We the undersigned believe that there is a pressing need for an Audit Commission to examine Greek public debt. Current EU and IMF policy to deal with public debt has entailed major social costs for Greece. Consequently, the Greek people have a democratic right to demand full information on public and publicly-guaranteed debt.

The aim of the Commission will be to ascertain why public debt was incurred, the terms on which it was contracted, and the uses to which borrowed funds were put. On the basis of these considerations, the Commission will make appropriate recommendations to deal with debt, including debt that is shown to be illegal, illegitimate or odious. The purpose of the Commission will be to help Greece take all necessary measures to confront the burden of debt. The Commission will also seek to find who was responsible for problematic debt agreements.

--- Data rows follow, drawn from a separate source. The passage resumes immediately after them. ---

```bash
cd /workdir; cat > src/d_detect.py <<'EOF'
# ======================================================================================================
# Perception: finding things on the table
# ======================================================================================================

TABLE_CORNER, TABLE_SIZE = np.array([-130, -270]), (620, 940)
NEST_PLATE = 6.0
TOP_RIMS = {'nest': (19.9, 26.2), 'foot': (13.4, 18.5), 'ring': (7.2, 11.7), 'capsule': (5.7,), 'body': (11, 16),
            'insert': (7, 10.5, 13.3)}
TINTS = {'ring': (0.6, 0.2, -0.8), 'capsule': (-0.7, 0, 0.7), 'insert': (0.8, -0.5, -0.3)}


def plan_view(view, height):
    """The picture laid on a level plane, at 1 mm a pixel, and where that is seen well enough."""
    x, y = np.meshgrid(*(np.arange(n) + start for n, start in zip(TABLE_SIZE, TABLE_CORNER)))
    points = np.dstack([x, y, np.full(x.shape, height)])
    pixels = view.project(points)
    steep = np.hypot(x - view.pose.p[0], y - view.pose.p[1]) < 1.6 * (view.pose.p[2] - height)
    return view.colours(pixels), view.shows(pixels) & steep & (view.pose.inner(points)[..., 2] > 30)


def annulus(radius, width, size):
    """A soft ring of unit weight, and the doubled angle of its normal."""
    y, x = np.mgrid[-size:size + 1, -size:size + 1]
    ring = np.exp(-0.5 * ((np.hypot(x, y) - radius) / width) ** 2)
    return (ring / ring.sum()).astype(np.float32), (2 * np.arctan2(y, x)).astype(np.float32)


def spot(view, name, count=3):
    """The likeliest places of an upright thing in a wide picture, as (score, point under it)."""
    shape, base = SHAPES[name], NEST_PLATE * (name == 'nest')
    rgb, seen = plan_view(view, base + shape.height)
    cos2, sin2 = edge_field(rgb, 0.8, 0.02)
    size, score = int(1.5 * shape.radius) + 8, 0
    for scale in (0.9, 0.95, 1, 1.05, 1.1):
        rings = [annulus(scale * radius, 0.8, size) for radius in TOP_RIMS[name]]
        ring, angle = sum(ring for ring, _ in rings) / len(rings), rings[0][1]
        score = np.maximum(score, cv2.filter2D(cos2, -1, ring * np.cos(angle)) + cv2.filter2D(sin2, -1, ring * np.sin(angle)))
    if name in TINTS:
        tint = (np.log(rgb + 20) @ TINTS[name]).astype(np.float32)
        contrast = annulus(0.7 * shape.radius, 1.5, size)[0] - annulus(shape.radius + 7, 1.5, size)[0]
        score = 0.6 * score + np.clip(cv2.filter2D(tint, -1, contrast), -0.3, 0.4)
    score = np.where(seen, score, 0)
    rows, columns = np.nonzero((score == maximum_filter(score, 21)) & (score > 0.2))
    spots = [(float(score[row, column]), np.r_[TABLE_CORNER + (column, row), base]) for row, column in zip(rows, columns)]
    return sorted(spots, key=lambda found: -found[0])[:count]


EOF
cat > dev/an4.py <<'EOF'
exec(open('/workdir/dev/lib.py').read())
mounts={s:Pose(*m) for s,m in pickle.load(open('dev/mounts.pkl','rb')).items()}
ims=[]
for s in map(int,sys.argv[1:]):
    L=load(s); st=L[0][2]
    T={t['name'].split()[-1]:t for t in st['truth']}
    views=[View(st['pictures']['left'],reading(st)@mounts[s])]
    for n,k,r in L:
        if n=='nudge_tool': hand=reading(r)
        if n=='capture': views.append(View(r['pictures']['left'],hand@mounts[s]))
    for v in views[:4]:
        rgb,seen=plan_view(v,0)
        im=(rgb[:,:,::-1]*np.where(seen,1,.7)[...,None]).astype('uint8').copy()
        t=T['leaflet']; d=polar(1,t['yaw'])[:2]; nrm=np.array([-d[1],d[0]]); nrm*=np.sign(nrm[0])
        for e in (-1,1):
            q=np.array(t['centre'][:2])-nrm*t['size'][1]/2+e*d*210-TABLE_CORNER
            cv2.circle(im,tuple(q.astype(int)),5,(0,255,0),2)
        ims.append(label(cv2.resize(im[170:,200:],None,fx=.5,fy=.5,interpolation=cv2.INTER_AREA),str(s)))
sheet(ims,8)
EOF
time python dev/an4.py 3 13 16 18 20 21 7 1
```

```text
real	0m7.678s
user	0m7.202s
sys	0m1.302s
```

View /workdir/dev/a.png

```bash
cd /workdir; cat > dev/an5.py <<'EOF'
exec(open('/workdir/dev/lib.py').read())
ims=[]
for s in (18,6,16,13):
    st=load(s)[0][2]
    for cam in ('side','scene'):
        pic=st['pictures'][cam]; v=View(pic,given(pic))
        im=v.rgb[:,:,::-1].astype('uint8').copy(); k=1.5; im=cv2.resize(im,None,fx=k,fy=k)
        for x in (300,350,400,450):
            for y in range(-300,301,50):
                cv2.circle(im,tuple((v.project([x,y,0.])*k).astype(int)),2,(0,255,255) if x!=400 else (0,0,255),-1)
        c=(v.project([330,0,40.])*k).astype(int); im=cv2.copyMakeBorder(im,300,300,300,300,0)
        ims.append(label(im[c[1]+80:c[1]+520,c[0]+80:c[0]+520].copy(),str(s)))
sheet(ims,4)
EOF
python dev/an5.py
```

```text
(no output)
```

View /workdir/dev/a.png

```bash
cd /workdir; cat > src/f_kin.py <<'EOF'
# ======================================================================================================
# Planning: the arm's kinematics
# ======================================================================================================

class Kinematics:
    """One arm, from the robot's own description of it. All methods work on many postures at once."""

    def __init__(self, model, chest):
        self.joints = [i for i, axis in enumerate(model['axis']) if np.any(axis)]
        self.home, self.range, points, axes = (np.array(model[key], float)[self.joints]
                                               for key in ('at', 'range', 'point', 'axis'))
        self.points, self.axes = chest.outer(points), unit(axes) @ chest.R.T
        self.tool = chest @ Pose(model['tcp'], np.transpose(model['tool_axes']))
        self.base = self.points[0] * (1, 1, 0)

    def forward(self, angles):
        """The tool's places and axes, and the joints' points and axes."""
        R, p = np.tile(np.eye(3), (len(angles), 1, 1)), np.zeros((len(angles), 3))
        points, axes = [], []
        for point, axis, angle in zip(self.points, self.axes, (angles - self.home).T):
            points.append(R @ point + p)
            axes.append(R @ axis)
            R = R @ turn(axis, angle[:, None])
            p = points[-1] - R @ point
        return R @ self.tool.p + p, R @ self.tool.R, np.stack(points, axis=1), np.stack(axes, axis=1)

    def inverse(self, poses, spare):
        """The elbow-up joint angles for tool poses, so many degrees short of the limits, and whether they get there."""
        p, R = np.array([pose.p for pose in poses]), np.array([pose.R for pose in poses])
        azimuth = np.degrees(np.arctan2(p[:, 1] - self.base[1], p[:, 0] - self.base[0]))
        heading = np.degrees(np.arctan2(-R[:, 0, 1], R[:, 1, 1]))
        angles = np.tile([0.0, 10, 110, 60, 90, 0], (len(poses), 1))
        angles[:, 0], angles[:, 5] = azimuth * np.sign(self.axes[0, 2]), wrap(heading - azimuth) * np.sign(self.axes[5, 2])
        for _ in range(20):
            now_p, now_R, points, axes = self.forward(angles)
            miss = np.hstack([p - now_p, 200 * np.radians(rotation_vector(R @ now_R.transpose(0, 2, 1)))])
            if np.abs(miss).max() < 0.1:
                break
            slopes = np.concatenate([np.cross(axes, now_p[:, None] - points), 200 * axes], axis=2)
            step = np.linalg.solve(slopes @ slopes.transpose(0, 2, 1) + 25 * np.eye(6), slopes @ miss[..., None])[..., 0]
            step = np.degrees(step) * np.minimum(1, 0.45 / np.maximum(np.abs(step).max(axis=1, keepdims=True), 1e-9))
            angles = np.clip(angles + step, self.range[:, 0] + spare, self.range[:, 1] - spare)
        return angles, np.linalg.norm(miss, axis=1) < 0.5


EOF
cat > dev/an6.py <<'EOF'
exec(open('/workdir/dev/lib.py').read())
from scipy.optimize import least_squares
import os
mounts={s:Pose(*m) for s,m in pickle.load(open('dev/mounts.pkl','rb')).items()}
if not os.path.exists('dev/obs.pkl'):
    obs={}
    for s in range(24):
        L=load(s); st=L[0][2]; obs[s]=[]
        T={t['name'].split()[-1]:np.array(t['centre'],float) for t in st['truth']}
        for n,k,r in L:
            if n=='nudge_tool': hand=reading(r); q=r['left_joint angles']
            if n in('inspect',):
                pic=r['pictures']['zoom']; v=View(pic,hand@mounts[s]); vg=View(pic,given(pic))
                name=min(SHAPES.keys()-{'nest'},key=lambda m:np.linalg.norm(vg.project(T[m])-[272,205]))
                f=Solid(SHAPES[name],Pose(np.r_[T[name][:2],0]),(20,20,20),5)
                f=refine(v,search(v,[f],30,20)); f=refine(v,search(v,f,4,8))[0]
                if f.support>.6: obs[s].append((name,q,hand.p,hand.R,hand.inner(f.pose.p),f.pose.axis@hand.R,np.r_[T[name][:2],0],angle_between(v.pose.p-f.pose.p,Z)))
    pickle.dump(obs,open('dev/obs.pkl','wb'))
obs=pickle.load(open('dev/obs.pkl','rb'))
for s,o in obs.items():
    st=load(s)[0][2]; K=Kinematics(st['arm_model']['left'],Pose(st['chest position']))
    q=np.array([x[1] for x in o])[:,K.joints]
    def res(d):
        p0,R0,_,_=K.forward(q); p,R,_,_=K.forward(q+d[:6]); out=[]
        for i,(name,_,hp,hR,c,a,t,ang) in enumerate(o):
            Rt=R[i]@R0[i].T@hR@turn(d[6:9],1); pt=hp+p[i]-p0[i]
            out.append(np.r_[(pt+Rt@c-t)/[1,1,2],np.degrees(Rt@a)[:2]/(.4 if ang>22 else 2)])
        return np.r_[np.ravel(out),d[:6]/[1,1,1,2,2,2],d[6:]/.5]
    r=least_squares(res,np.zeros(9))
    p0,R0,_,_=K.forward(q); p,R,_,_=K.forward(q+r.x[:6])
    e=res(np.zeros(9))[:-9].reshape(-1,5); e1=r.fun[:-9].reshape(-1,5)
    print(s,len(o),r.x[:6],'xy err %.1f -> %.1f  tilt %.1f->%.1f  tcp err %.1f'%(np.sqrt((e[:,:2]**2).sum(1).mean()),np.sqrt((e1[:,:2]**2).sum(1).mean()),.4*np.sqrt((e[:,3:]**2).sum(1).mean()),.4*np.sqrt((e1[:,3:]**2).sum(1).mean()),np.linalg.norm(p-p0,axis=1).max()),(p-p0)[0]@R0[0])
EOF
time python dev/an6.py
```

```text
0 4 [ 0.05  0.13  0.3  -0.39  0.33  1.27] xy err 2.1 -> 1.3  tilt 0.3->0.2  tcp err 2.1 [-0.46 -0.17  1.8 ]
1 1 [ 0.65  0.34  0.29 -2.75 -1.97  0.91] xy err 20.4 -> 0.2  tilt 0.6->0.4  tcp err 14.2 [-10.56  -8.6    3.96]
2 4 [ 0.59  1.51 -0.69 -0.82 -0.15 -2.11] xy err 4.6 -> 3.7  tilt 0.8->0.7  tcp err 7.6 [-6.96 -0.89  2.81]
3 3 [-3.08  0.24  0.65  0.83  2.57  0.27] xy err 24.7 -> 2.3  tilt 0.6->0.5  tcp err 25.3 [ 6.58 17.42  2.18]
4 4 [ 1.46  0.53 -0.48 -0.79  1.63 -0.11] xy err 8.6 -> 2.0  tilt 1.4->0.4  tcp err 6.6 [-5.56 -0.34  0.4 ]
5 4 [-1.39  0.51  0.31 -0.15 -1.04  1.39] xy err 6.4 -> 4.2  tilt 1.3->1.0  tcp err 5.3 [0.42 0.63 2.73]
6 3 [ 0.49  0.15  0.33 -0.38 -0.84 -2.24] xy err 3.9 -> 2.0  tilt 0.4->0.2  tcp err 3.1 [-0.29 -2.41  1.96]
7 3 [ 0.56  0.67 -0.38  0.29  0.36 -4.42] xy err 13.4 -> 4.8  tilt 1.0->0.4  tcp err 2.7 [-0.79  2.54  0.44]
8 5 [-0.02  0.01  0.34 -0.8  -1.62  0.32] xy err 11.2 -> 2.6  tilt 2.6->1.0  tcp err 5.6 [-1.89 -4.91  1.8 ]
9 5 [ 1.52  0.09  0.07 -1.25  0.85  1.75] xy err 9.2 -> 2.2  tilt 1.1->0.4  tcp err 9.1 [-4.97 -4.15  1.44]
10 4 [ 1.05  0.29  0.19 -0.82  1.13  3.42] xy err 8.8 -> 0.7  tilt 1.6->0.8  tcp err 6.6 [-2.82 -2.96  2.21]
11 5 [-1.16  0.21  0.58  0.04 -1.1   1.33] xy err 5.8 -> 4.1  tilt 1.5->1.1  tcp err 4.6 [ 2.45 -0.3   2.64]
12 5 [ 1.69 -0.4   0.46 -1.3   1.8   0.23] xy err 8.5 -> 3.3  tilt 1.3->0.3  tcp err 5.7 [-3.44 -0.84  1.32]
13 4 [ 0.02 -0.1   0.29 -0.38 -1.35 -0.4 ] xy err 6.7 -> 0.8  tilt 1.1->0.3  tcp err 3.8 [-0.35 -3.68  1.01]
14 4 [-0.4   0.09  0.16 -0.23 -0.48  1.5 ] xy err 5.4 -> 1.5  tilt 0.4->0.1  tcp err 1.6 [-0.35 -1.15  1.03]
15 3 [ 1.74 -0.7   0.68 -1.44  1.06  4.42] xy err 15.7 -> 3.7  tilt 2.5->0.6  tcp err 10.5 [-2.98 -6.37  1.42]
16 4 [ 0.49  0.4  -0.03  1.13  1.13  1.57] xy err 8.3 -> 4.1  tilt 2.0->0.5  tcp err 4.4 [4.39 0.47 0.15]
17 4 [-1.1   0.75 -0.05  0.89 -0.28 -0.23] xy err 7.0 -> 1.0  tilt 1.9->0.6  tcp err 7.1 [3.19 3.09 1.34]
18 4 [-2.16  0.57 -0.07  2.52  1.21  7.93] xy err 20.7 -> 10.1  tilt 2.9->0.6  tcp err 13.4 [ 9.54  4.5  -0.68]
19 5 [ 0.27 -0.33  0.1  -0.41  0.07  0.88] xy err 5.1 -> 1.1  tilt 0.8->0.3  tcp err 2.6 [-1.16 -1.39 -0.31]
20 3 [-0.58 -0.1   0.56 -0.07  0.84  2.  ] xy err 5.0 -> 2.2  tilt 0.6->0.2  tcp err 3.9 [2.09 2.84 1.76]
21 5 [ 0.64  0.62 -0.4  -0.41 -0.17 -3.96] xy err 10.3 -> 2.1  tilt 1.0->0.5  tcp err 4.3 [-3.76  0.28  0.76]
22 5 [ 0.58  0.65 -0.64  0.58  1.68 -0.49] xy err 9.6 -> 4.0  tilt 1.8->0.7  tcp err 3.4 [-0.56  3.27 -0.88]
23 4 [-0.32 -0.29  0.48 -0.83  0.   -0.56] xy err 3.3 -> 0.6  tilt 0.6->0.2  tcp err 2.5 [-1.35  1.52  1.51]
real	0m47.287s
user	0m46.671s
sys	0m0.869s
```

Public and private debt is at the heart of the Eurozone crisis. The global crisis that began in 2007 took the form of a debt crisis of the periphery of the Eurozone. According to the latest government budget, Greek public debt is expected to rise from 299 billion euro (or 127% of GDP) in 2009 to 362 billion euro (or 159% of GDP) in 2011. The increase in public debt has heightened the danger of national default in the periphery of the Eurozone and raised the possibility of bank failure across Europe. The EU, in conjunction with national governments, has responded through rescue programmes that have facilitated temporary borrowing by Eurozone states and protected banks. But these measures have failed to calm financial markets and, as a result, borrowing rates have continued to rise for peripheral countries. Furthermore, the price of the programmes has been austerity. Greece, Ireland and other countries were forced to cut wages and pensions, contract public expenditure, shrink welfare provision, privatise public enterprises, and deregulate markets. Further social costs are inevitable due to higher unemployment, business failures and loss of output.

Greece has been at the forefront of EU rescue programmes, but the Greek people have been kept in the dark regarding the composition and terms of public debt. The lack of information represents a fundamental failure of the democratic process. The people who are called upon to bear the costs of EU programmes have a democratic right to receive full information on public debt.

An Audit Commission can begin to redress this deficiency. It can also encourage the active participation of broader layers of society in movements that tackle the problem of public debt. The Commission will be international, comprising debt and fiscal auditors, legal experts, economists, representatives of labour organisations, and participants from civil society groups. It will be independent of political parties, though it will not exclude politicians from membership provided that they accept its aims. The Commission will ensure possession of expert knowledge, while guaranteeing democratic accountability and control over all involved.

To achieve its aim the Commission ought to have full access to public debt agreements and debt issues over time, including bond issues, bilateral, multilateral, and other forms of debt and state liabilities. It ought to have requisite powers to place at its disposal all documents that it judges necessary to complete its work. It is also necessary to instigate appropriate procedures that would allow the Commission to call public functionaries to give evidence, as well as to examine, after a reasoned request and judicial support, bank accounts, particularly public accounts with private banks and with the Bank of Greece. Finally, a sufficient period of time ought to be made available to it to examine debt agreements and produce its report.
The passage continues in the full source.